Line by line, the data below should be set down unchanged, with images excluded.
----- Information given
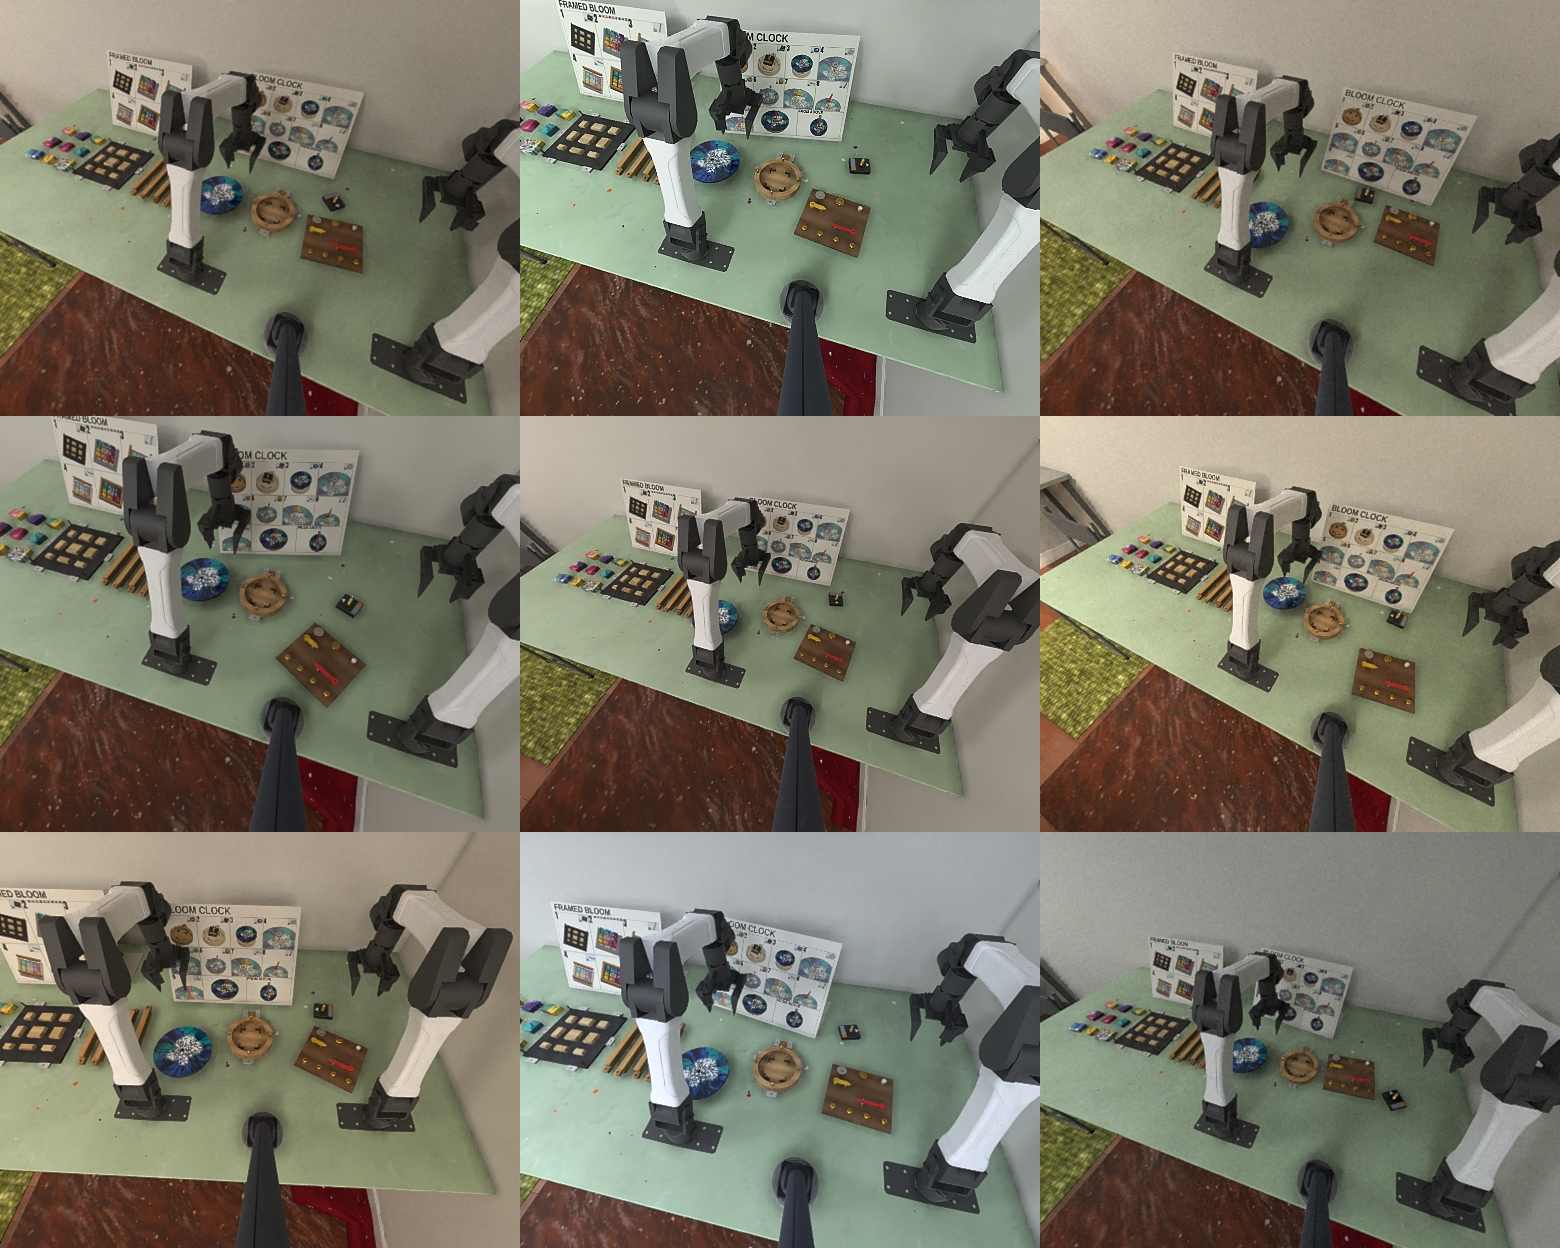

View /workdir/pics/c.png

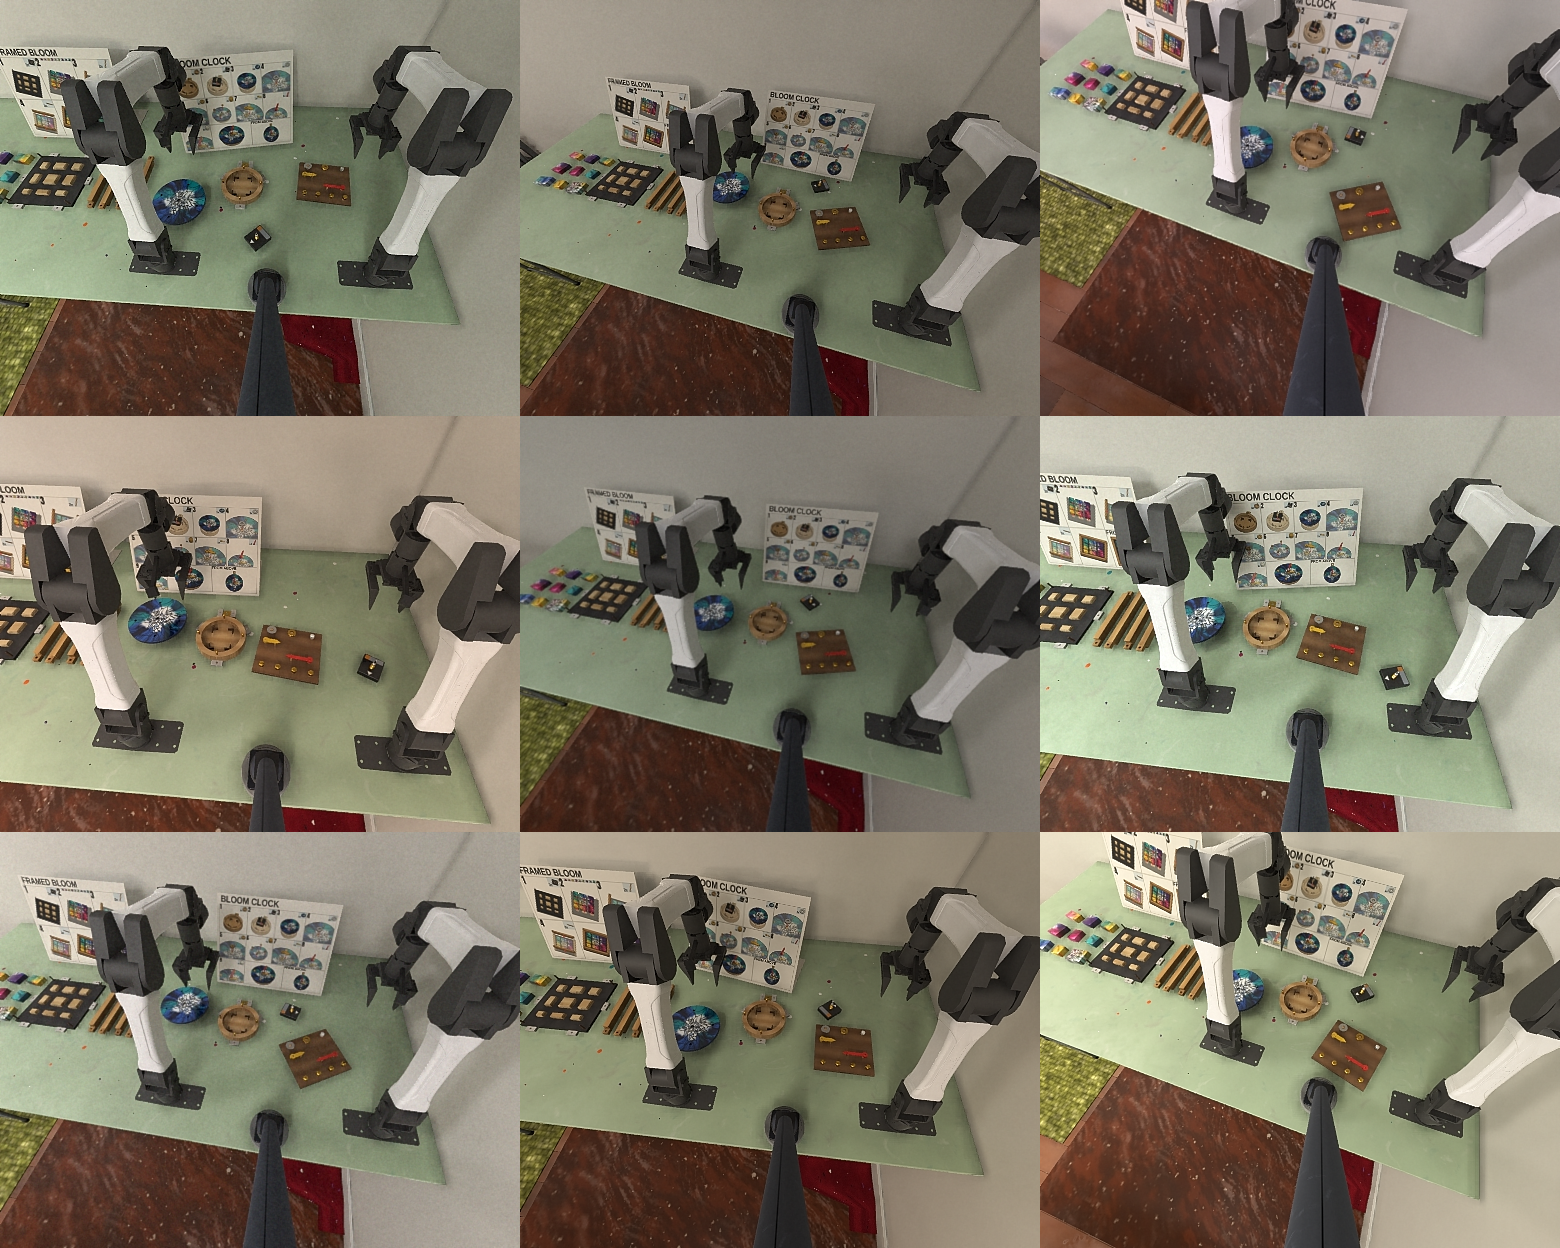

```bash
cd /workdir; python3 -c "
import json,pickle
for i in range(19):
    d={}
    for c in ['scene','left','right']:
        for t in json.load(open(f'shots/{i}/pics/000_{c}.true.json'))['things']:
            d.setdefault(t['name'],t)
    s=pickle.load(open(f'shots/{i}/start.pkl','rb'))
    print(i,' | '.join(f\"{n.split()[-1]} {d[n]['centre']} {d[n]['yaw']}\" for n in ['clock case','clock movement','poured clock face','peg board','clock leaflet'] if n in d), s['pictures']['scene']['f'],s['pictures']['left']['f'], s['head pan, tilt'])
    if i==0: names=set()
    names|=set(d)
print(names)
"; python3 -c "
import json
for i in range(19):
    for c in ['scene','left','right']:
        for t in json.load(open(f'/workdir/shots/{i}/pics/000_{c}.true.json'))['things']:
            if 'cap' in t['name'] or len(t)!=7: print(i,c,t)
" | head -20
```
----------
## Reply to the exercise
View /workdir/pics/c.png


```bash
cd /workdir; python3 -c "
import json,pickle
for i in range(19):
    d={}
    for c in ['scene','left','right']:
        for t in json.load(open(f'shots/{i}/pics/000_{c}.true.json'))['things']:
            d.setdefault(t['name'],t)
    s=pickle.load(open(f'shots/{i}/start.pkl','rb'))
    print(i,' | '.join(f\"{n.split()[-1]} {d[n]['centre']} {d[n]['yaw']}\" for n in ['clock case','clock movement','poured clock face','peg board','clock leaflet'] if n in d), s['pictures']['scene']['f'],s['pictures']['left']['f'], s['head pan, tilt'])
    if i==0: names=set()
    names|=set(d)
print(names)
"; python3 -c "
import json
for i in range(19):
    for c in ['scene','left','right']:
        for t in json.load(open(f'/workdir/shots/{i}/pics/000_{c}.true.json'))['things']:
            if 'cap' in t['name'] or len(t)!=7: print(i,c,t)
" | head -20
```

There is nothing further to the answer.